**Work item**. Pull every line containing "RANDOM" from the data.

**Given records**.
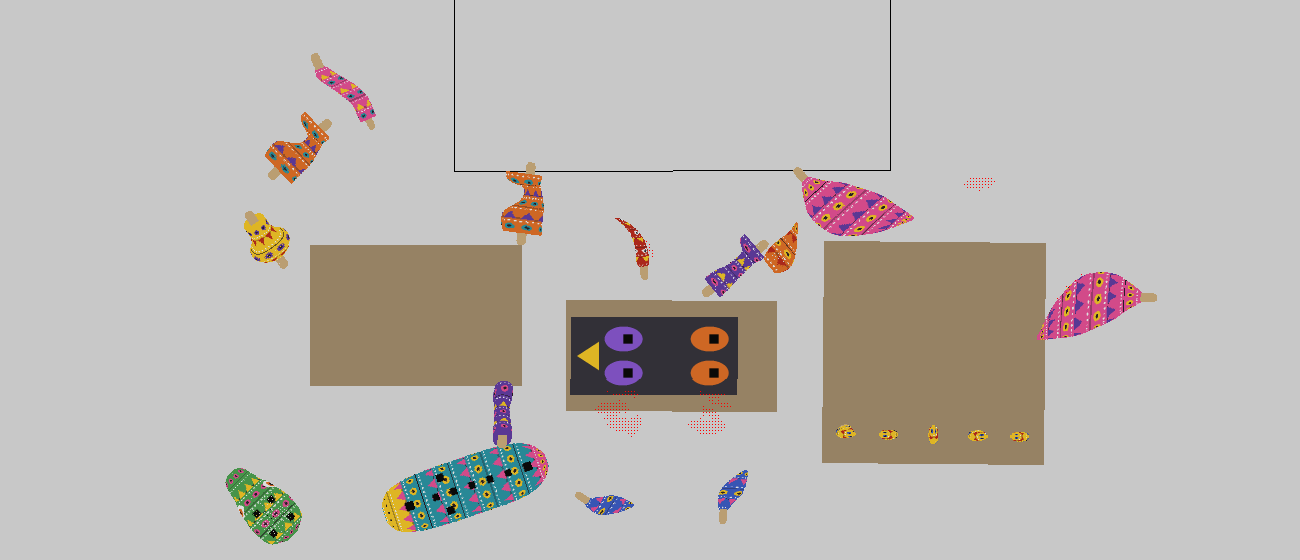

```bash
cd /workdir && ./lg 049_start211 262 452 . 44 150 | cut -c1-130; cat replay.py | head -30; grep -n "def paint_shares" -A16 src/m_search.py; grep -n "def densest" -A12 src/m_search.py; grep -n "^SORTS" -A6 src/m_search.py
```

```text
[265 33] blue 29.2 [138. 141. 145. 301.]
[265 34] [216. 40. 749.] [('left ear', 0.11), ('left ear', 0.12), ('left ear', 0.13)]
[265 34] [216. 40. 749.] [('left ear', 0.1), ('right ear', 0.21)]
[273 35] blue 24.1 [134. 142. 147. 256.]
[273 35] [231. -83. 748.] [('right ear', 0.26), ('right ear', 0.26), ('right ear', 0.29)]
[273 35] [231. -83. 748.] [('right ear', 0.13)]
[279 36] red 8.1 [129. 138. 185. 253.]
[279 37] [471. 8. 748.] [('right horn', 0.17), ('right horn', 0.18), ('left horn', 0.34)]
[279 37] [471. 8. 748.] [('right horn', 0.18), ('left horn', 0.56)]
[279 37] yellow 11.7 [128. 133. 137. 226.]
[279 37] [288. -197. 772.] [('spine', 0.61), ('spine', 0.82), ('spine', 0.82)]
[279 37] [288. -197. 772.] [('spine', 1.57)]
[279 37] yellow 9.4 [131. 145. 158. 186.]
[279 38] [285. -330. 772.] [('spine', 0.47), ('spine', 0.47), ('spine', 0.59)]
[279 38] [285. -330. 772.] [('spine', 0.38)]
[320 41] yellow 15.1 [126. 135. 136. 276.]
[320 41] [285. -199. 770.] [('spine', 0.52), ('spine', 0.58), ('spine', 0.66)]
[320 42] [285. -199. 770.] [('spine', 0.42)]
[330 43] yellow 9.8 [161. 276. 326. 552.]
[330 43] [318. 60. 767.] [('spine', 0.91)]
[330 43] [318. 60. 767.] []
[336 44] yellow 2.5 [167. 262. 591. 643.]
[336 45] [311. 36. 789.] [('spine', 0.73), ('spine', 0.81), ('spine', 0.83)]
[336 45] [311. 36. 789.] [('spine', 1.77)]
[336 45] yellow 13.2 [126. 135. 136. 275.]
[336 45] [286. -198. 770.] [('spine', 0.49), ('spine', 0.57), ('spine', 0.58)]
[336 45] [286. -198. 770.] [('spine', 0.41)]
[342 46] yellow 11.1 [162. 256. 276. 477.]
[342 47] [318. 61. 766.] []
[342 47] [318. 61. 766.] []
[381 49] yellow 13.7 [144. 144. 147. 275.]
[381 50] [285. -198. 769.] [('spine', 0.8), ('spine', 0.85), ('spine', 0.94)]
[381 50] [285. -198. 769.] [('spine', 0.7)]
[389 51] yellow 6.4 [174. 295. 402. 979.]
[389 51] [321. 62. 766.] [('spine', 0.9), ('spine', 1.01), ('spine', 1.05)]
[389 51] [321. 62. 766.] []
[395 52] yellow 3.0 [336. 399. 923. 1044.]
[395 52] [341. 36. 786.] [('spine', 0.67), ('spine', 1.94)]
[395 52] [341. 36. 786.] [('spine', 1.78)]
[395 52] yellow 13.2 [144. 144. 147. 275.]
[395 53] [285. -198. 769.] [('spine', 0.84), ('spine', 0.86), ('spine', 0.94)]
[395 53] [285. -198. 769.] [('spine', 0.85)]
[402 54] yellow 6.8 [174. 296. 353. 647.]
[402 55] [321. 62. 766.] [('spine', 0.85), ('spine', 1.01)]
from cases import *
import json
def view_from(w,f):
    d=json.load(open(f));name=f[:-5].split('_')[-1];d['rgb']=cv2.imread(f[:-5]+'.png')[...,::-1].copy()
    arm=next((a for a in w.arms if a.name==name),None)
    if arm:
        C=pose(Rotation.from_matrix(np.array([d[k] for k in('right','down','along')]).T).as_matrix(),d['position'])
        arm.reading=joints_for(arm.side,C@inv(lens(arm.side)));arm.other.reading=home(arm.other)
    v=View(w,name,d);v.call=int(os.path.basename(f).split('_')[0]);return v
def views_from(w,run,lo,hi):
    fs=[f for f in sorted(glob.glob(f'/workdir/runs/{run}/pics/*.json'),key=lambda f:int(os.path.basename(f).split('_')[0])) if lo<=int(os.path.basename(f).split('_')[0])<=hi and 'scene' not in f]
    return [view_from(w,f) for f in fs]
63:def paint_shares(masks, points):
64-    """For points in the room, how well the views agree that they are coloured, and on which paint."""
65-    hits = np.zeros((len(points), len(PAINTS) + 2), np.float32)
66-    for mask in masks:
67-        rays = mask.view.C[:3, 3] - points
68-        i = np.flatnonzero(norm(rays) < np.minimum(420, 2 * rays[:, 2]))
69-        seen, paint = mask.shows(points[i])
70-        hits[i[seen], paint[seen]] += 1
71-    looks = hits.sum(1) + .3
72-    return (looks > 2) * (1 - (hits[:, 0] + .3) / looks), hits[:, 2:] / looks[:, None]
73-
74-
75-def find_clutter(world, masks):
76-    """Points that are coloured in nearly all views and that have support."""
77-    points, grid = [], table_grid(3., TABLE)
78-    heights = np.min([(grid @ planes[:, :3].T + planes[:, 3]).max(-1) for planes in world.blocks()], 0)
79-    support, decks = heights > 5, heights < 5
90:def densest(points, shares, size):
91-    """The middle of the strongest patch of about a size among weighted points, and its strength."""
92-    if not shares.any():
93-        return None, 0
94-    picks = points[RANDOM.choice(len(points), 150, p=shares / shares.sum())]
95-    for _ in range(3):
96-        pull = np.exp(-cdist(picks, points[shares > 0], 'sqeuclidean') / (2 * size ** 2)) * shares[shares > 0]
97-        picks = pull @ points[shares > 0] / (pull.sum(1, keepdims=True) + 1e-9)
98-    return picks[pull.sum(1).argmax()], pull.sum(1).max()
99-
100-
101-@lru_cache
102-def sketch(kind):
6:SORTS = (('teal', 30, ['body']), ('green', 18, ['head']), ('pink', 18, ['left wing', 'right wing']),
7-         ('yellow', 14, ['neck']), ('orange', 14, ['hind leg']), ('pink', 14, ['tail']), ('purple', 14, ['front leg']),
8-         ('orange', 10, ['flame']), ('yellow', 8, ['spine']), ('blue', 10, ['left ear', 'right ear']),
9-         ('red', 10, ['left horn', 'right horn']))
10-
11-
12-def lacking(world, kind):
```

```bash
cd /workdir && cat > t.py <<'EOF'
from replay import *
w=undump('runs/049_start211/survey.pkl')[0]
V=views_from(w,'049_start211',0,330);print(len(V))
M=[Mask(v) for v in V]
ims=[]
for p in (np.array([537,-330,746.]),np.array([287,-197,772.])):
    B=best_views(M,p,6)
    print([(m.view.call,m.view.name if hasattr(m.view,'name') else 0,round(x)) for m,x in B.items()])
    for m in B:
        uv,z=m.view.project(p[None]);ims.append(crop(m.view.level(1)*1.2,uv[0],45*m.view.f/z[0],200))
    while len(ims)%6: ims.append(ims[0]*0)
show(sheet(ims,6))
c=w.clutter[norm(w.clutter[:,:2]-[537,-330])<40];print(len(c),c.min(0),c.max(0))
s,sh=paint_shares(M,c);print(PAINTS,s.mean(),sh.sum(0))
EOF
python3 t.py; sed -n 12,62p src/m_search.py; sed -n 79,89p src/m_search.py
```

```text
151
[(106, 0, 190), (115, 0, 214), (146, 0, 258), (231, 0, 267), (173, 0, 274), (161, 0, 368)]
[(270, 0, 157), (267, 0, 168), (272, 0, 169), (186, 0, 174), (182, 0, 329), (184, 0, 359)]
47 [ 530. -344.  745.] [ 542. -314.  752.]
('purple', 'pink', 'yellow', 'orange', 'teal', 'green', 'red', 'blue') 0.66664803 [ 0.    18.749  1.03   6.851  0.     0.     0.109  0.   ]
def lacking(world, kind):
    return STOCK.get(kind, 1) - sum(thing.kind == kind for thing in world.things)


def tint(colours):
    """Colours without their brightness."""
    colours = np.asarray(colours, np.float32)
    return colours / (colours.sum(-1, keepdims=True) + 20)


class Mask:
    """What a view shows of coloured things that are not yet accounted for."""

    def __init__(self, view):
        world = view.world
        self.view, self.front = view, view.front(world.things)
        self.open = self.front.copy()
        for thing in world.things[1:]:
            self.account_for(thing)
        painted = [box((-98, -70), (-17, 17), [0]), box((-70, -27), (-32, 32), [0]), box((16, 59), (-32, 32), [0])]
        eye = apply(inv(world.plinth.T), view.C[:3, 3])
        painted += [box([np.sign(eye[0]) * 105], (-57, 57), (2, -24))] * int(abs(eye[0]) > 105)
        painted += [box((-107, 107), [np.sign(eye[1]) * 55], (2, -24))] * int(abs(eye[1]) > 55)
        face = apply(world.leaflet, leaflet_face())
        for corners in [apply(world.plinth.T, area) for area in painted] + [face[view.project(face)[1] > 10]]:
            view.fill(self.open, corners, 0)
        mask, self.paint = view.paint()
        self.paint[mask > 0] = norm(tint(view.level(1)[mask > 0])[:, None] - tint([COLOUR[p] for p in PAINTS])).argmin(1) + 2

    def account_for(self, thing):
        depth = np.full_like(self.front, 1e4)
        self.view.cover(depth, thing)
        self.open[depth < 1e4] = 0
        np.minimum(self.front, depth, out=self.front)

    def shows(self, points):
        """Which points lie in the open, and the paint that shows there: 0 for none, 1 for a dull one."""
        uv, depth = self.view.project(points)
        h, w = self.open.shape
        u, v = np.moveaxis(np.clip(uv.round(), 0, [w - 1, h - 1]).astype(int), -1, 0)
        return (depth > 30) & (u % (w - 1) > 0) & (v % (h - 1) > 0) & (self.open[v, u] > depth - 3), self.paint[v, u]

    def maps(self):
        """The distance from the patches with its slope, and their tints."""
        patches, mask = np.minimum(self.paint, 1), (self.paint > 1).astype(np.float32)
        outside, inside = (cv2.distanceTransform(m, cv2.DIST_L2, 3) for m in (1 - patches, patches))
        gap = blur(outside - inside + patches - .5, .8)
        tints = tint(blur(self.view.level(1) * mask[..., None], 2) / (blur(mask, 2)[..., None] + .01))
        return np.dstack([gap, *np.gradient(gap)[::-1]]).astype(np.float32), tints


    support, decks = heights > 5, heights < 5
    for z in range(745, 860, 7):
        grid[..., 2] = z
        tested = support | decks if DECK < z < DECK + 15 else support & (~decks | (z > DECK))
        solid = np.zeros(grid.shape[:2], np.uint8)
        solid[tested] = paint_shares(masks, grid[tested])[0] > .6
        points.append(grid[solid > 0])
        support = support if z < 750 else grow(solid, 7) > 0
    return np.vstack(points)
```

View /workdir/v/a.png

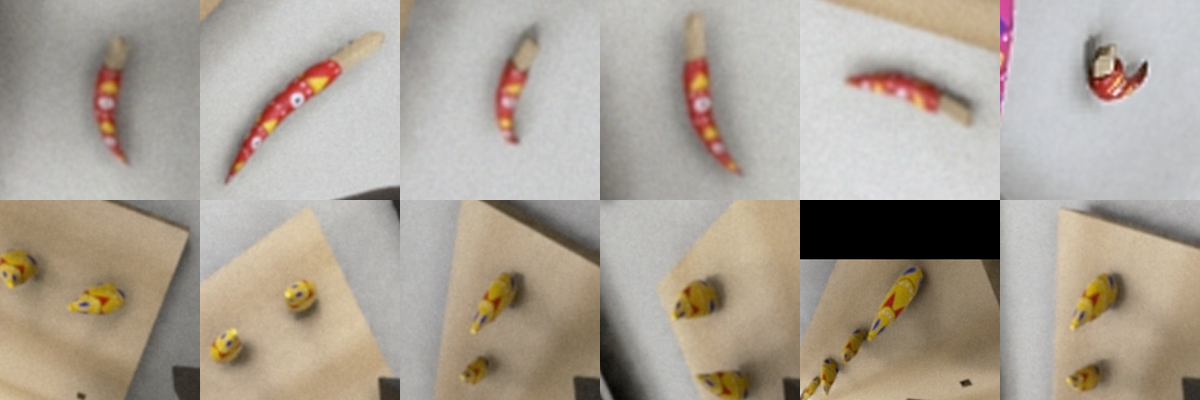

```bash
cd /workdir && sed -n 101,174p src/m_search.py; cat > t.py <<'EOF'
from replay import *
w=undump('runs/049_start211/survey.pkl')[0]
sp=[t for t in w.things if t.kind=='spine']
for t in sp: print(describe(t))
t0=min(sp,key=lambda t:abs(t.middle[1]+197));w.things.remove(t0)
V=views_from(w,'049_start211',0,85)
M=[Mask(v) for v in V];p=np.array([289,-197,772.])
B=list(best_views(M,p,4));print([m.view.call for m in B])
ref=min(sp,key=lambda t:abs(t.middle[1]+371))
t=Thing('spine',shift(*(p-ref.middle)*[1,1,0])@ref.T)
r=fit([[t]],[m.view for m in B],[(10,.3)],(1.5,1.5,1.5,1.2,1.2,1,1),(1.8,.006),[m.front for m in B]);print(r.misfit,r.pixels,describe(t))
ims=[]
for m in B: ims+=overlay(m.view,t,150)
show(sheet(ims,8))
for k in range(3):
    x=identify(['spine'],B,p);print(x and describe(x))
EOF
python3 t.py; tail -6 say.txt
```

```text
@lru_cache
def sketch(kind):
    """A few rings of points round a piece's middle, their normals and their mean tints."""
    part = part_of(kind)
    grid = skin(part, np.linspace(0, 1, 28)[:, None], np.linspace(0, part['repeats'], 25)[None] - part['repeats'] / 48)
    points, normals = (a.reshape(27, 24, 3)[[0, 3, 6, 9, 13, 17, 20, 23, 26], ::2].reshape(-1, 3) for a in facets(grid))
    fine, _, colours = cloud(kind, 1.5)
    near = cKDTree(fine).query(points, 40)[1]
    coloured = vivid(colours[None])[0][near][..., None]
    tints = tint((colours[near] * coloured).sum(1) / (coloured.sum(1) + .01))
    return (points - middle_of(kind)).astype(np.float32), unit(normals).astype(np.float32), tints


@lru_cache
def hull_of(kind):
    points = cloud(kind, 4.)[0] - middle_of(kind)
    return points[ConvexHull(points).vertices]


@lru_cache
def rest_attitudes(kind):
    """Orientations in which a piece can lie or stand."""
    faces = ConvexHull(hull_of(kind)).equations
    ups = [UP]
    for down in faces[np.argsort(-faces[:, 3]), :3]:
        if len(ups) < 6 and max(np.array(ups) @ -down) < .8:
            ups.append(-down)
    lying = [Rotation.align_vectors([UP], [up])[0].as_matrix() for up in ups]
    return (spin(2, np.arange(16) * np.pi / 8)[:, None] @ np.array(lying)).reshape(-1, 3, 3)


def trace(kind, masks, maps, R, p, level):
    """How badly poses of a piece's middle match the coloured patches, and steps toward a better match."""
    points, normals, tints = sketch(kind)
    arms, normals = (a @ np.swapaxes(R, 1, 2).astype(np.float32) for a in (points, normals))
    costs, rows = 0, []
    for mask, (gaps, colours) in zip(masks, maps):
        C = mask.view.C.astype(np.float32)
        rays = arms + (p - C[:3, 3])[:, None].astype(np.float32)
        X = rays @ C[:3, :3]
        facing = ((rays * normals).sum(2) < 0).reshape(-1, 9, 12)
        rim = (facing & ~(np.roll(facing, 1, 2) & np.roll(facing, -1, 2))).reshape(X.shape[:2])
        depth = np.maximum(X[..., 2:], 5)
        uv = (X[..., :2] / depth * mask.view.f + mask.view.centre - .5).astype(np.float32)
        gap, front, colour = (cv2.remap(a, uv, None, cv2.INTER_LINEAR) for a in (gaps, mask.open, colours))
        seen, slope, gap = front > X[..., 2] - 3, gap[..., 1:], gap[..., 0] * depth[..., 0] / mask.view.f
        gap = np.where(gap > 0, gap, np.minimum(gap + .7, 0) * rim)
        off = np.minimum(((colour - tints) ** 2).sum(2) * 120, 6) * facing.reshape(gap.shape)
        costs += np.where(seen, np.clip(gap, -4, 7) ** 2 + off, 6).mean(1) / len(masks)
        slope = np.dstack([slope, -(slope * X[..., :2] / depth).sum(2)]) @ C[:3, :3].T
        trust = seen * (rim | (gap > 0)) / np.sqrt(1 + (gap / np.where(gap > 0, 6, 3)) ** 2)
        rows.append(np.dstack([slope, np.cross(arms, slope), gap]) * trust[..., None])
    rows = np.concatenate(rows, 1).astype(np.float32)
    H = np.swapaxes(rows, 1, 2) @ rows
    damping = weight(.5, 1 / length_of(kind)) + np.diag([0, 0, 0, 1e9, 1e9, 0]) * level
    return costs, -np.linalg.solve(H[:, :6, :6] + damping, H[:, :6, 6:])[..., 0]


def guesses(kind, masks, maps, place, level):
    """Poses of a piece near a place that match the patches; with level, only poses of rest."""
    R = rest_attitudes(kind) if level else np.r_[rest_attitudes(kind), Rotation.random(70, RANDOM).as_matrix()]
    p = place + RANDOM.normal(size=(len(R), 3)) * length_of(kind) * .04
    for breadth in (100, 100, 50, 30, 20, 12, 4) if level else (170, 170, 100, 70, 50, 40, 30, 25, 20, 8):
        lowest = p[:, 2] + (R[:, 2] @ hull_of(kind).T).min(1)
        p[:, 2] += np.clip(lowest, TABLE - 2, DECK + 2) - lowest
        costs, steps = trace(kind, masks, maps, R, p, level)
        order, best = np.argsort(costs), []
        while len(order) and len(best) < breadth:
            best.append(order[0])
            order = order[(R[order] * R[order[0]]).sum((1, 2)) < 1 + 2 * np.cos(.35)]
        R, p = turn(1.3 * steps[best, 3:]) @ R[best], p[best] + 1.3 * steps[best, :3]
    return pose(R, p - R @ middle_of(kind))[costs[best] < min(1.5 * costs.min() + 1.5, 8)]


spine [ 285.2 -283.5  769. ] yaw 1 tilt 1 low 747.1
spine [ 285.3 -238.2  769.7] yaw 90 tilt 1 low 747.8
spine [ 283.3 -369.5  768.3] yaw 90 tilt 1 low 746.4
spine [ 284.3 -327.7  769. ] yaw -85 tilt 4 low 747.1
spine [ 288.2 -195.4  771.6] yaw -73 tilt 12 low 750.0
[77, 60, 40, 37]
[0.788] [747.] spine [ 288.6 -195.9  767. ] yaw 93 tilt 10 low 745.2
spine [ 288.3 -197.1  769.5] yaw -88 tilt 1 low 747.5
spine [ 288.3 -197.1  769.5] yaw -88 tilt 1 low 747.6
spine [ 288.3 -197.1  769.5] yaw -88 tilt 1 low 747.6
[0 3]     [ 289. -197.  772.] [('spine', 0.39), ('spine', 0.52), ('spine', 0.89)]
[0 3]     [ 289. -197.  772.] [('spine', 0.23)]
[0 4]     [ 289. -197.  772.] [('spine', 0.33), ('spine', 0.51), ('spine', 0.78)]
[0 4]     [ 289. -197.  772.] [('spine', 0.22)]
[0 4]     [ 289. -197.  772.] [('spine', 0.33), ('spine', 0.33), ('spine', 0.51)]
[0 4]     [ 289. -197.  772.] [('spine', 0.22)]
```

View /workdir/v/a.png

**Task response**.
94-    picks = points[RANDOM.choice(len(points), 150, p=shares / shares.sum())]
    R = rest_attitudes(kind) if level else np.r_[rest_attitudes(kind), Rotation.random(70, RANDOM).as_matrix()]
    p = place + RANDOM.normal(size=(len(R), 3)) * length_of(kind) * .04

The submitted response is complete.